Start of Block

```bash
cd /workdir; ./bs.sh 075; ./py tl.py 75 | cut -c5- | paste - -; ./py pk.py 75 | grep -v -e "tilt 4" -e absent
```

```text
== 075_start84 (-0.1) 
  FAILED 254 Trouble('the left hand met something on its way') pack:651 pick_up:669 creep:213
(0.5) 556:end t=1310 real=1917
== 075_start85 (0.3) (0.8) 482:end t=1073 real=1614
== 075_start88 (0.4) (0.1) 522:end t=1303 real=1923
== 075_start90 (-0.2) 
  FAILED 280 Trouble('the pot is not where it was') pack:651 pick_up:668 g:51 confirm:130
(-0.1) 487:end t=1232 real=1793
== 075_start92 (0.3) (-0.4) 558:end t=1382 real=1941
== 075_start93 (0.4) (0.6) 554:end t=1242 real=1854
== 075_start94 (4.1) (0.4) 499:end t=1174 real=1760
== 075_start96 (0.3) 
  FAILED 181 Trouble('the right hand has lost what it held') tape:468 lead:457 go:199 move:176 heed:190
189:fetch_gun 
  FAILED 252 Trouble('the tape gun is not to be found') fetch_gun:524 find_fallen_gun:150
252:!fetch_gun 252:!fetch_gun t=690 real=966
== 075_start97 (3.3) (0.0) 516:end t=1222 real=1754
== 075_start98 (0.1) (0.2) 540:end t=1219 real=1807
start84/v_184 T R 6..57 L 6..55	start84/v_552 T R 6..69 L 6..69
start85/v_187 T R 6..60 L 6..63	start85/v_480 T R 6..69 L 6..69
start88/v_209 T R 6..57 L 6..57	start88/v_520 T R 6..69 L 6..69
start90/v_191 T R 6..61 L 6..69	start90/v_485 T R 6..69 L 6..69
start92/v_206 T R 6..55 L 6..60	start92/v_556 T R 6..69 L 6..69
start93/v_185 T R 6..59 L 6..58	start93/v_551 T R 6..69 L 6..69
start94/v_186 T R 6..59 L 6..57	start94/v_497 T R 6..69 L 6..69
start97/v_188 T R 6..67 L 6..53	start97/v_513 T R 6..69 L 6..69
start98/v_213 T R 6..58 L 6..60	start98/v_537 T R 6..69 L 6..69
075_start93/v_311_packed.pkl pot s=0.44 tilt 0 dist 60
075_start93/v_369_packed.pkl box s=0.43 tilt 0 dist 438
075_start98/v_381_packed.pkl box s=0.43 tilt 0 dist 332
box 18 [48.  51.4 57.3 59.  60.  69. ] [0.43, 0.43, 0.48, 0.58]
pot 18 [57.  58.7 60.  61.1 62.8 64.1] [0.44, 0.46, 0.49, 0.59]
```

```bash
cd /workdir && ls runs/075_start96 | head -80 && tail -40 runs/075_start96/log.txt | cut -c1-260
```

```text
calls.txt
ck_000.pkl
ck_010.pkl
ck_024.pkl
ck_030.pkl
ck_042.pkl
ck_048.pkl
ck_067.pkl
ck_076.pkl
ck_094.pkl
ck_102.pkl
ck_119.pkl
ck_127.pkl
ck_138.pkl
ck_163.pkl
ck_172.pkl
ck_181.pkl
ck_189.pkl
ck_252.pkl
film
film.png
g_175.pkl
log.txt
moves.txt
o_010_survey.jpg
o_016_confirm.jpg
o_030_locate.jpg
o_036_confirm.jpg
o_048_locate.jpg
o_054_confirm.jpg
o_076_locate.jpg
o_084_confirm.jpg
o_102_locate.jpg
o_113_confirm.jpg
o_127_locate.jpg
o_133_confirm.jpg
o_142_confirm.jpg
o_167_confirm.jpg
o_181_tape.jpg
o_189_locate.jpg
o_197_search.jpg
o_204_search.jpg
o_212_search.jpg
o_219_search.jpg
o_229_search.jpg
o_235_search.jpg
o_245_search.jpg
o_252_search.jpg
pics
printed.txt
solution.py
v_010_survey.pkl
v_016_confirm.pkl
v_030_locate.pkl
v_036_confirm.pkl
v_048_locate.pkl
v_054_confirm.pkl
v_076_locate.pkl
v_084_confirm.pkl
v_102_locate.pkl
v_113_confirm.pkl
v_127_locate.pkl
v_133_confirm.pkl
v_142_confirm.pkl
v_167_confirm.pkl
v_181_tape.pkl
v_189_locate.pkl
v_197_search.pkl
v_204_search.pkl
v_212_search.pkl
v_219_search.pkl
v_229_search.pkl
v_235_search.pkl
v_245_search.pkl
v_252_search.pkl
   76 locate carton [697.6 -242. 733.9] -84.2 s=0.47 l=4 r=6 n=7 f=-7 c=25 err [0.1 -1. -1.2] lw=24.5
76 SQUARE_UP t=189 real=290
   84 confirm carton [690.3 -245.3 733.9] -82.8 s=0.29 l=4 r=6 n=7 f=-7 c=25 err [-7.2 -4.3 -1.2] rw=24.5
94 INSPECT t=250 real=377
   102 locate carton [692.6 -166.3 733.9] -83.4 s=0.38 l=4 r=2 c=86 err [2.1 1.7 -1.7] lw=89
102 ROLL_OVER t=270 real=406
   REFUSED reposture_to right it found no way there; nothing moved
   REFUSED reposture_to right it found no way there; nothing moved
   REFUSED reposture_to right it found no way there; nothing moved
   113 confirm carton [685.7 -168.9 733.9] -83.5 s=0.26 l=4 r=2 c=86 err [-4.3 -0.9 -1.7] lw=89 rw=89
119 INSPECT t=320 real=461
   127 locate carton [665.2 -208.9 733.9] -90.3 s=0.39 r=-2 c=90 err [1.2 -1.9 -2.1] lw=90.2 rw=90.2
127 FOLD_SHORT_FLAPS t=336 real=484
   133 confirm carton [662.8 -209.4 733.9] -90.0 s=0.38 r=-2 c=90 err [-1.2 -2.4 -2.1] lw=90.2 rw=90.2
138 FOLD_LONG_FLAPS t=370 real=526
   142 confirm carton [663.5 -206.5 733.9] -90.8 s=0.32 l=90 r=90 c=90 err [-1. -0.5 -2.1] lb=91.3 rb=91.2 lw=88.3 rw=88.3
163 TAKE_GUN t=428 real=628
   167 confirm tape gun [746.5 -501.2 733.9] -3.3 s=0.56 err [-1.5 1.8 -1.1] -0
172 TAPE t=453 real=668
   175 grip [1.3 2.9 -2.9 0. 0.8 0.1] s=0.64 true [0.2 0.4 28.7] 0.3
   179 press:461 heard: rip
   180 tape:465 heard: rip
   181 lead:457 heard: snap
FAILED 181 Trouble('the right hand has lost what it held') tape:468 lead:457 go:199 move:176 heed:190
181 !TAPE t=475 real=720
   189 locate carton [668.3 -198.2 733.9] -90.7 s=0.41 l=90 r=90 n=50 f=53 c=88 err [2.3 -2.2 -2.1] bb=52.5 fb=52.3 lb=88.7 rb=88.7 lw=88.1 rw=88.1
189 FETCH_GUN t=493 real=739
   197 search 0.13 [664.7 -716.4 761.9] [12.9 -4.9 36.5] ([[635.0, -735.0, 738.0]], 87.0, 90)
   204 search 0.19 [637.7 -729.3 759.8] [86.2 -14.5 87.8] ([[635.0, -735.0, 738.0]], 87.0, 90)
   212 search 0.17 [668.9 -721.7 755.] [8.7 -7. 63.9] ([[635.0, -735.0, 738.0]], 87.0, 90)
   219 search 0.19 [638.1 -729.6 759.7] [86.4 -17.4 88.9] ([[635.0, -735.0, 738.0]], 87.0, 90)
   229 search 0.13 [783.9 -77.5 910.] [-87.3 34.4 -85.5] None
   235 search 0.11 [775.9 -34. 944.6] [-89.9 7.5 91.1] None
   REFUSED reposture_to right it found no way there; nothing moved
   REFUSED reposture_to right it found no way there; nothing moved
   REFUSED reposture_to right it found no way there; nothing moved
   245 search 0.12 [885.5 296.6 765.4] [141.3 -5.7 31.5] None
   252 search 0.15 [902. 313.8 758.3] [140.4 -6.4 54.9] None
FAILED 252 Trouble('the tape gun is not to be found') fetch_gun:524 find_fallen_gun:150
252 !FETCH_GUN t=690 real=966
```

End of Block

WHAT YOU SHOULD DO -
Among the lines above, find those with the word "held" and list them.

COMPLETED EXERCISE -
  FAILED 181 Trouble('the right hand has lost what it held') tape:468 lead:457 go:199 move:176 heed:190
FAILED 181 Trouble('the right hand has lost what it held') tape:468 lead:457 go:199 move:176 heed:190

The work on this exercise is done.